Au fil des événements
 

13 janvier 2005

   

Université Laval

De l'amour et autres débris

La première exposition solo de Marc-André Drouin prend des couleurs de bande dessinée

par Pascale Guéricolas

 Du 17 au 28 janvier, la couleur saute aux yeux à la salle d'exposition du pavillon Alphonse-Desjardins. Marc-André Drouin, finissant en arts plastiques, concentration nouveaux-médias, y présente sa première exposition solo, "Amour et autres débris", fortement influencée par l'univers de la bande dessinée.

Marc-André Drouin se souvient encore du choc qu'il a éprouvé devant une des toiles d'Andy Warhol dans un musée londonien dont il n'avait contemplé, jusqu'alors, que les reproductions. Pendant de longues minutes, il a fixé la série des "Jackie" en constatant que l'artiste prenait soin de donner un aspect peu soigné à sa sérigraphie, comme pour mieux dénoncer la production industrielle de masse.

 

"J'ai beaucoup lu sur des peintres comme Warhol, Riopelle et Pollock, et je me suis intéressé à leur vie vraiment hors normes, raconte-t-il. J'apprécie beaucoup les expressionnistes abstraits pour l'aspect formel de leurs tableaux, les grands gestes, la couleur."

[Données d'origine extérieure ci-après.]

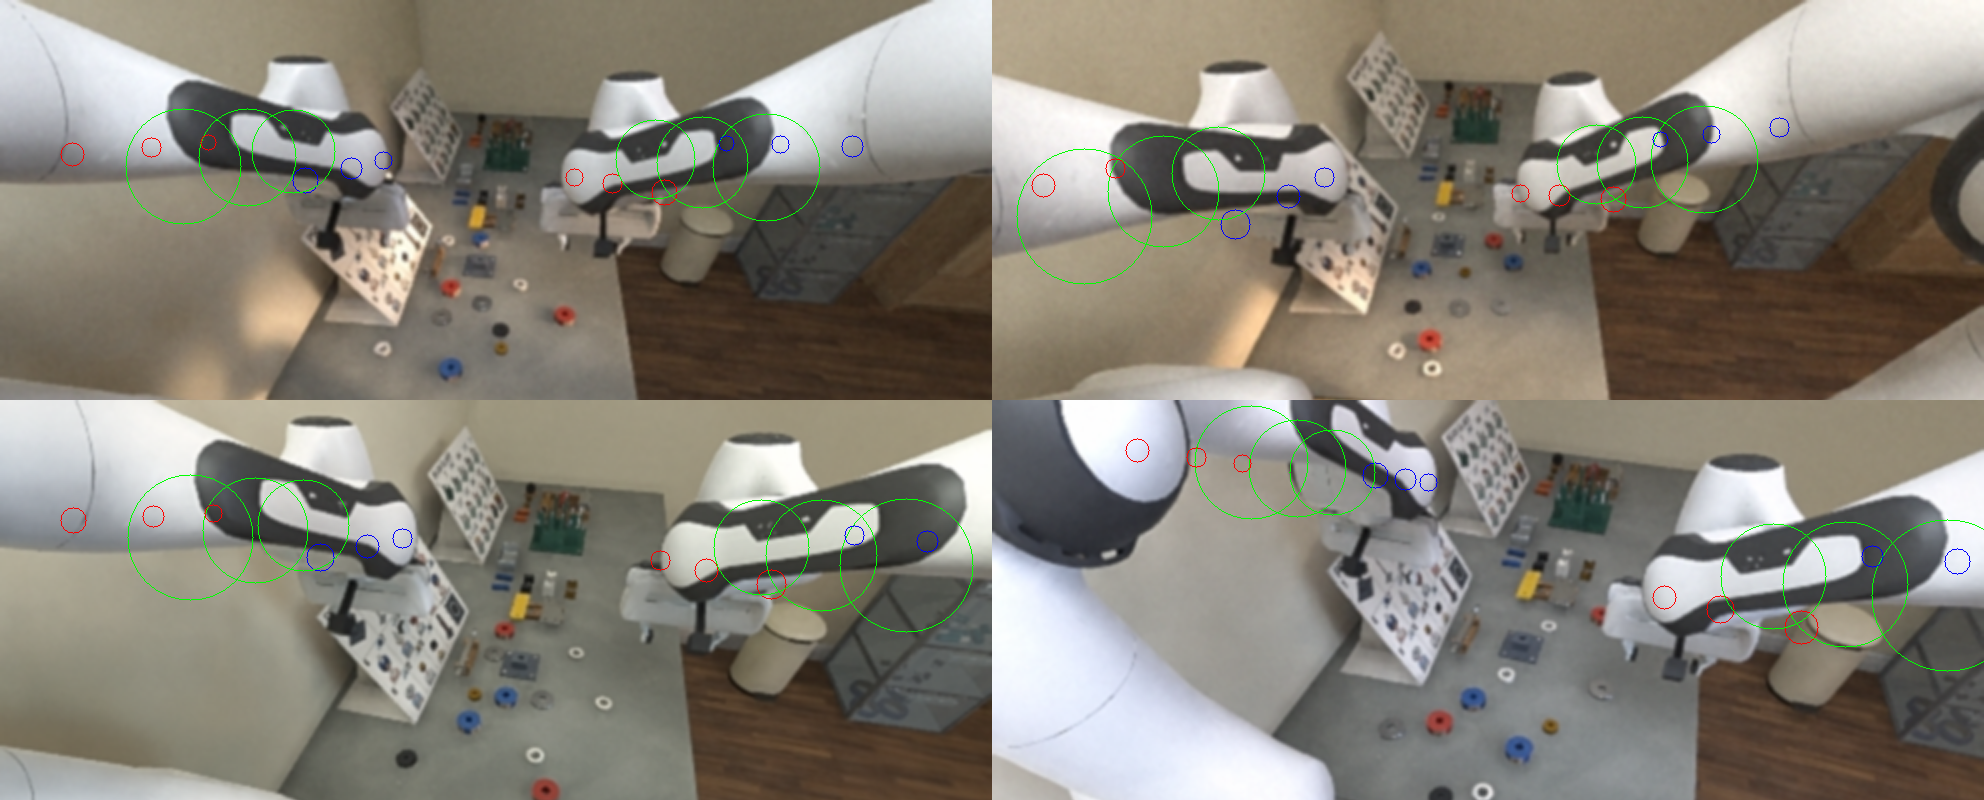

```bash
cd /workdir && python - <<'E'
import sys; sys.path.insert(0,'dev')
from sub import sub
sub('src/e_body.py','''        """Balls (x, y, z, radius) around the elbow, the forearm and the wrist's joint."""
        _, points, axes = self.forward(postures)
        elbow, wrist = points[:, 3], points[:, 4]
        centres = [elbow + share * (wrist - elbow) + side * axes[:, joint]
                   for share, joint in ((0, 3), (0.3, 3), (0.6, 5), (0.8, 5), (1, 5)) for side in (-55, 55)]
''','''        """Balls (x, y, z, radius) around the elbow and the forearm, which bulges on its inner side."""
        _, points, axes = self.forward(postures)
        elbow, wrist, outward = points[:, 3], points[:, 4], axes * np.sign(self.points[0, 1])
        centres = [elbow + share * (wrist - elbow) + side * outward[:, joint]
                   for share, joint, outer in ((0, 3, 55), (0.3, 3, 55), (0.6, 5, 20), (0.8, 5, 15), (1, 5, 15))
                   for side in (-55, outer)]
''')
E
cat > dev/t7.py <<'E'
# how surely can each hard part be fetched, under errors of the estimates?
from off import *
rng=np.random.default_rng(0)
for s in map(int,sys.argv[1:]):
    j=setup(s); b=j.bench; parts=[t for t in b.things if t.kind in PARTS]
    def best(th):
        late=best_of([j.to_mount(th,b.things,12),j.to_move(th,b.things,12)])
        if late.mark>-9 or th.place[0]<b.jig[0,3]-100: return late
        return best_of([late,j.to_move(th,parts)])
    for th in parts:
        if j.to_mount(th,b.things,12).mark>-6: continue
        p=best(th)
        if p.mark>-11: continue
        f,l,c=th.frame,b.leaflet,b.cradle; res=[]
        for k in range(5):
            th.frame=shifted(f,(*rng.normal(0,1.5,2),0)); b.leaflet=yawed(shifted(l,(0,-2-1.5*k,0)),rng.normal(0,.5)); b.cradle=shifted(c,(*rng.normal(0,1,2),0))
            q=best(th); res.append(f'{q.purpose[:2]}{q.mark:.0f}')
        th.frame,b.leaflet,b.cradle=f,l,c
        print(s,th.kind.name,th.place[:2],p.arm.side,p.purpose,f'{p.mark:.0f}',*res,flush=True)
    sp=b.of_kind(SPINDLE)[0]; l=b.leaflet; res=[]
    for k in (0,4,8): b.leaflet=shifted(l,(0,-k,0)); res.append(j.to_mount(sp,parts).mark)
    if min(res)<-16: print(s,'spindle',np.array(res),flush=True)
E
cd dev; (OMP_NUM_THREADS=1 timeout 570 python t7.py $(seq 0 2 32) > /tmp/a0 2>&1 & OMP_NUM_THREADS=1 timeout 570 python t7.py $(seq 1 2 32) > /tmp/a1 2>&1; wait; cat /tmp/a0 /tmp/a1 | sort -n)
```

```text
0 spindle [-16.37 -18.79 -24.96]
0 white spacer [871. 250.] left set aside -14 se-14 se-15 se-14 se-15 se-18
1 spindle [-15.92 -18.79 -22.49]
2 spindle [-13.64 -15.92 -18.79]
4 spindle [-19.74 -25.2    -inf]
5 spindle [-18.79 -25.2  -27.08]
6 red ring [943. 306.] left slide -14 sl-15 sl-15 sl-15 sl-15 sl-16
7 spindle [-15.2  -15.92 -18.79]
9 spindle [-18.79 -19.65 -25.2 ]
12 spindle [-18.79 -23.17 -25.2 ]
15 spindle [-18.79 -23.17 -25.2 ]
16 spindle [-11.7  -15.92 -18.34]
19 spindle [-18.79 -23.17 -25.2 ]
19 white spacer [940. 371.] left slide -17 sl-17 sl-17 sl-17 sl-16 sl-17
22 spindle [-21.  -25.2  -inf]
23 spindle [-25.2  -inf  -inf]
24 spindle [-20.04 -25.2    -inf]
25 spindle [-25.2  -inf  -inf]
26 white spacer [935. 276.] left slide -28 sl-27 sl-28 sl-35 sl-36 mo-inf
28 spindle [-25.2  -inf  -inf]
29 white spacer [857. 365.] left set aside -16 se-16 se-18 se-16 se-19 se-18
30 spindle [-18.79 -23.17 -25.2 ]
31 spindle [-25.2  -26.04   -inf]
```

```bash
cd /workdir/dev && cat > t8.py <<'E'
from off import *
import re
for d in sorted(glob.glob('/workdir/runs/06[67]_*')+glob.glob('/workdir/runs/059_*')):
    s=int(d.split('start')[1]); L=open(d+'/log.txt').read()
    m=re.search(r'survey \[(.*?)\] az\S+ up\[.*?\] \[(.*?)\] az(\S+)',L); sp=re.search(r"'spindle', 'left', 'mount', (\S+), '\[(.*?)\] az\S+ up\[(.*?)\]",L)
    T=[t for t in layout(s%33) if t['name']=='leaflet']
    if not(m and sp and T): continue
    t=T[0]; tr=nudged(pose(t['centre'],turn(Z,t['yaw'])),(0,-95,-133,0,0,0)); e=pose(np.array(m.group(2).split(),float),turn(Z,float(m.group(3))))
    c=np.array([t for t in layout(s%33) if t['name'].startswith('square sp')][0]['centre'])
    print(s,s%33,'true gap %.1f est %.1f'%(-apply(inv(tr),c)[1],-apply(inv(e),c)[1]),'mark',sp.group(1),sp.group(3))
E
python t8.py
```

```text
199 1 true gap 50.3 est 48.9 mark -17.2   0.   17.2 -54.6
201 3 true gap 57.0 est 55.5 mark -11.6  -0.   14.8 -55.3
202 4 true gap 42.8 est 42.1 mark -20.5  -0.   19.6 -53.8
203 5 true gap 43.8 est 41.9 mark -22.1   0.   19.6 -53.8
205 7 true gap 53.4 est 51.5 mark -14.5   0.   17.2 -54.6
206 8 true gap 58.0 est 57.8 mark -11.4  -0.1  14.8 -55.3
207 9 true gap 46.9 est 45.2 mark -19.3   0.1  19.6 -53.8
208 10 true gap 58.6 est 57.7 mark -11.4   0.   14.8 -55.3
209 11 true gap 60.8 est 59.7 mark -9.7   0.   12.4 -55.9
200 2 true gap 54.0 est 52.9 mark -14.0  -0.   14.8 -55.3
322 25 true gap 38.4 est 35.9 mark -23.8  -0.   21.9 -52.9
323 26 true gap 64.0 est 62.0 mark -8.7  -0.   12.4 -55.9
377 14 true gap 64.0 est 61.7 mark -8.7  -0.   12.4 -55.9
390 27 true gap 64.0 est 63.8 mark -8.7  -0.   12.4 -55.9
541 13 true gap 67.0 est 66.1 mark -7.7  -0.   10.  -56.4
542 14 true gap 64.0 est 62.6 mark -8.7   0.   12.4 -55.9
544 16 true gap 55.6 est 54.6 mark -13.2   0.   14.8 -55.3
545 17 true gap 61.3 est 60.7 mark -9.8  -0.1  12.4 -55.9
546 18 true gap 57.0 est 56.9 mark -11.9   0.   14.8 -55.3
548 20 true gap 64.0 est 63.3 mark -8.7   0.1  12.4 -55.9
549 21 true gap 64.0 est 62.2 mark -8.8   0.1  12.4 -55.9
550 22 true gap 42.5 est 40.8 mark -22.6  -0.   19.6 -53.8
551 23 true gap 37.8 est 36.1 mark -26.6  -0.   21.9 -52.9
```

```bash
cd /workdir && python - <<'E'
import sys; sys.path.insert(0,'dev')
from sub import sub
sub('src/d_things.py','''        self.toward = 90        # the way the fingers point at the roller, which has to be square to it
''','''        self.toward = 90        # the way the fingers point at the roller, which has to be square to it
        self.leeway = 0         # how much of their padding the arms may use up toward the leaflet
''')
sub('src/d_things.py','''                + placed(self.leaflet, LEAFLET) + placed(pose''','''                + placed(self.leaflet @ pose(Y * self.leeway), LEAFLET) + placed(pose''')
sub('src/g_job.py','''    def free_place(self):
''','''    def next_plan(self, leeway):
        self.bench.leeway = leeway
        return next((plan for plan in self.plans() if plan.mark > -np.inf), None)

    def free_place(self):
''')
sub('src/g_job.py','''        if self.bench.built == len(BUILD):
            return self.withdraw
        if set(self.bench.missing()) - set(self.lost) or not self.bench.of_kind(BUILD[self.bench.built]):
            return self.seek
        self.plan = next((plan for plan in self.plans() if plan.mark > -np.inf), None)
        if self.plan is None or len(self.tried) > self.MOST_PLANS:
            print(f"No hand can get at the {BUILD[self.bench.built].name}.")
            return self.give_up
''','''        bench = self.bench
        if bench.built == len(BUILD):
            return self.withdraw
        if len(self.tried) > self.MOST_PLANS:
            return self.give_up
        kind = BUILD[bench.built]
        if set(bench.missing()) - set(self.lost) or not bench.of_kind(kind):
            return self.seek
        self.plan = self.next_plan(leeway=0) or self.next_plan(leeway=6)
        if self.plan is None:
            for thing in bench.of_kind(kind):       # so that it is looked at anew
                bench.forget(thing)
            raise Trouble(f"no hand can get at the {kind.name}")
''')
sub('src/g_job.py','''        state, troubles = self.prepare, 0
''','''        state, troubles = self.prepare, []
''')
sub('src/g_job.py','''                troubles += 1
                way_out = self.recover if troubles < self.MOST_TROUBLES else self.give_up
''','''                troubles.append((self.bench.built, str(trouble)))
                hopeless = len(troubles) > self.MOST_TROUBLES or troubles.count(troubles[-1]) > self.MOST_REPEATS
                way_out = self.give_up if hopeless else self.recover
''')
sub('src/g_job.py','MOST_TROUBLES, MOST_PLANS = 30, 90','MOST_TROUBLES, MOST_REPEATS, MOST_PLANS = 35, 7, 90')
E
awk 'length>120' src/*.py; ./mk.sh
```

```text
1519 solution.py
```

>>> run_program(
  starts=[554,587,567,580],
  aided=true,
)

Influencé lors de ses débuts par les automatistes québécois, le jeune artiste a opté dès 2001 pour un style plus personnel où quelques figures humaines naissaient au hasard d'accidents créés par la superposition de peinture. En effet, il arrivait qu'en appliquant différentes couches de rouge, de jaune ou de bleu, un corps surgisse littéralement de la toile en cours d'exécution. Peu à peu, des personnages liés au monde de la BD ont commencé à peupler ses tableaux. "Je regarde des dessins animés chaque matin et j'adore la bande dessinée, explique Marc-André Drouin. J'apprécie leur capacité à communiquer un état psychologique et physique de façon imagée et donc accessible."

La vie quotidienne, une conversation saisie au vol dans la rue, la vision d'un maître promenant son chien, voilà les thèmes qui inspirent le jeune peintre. Sans compter l'amour, son grand sujet de prédilection. Deux amoureux transis s'embrassant à pleine bouche sur un banc à Londres l'ont ainsi amené à peindre "Fanfan", une des toiles de l'exposition. On y voit deux personnages liés par des tubes, un cur très rouge semblant battre au-dessus d'eux.

À quelques pas, un bonhomme coloré pourvu d'une langue démesurée semble littéralement éclater d'émotion si on en croit les nombreux curs qui lui sont rattachés. Parmi la douzaine de grands formats présentés, quelques-uns réalisés avant 2004 mettent en scène des membres épars, des jambes, des bras, un thorax et des organes internes, comme pour mieux illustrer une étape obligée avant d'atteindre l'amour. "Pour moi, la toile représente un condensé de plusieurs cases de bande dessinée, confie Marc-André Drouin. Je fais aussi de l'art Web et les installations vidéographiques m'intéressent, mais j'aime par-dessus tout le contact avec la matière lorsque j'applique les couleurs en gros "mottons" avec mon pinceau."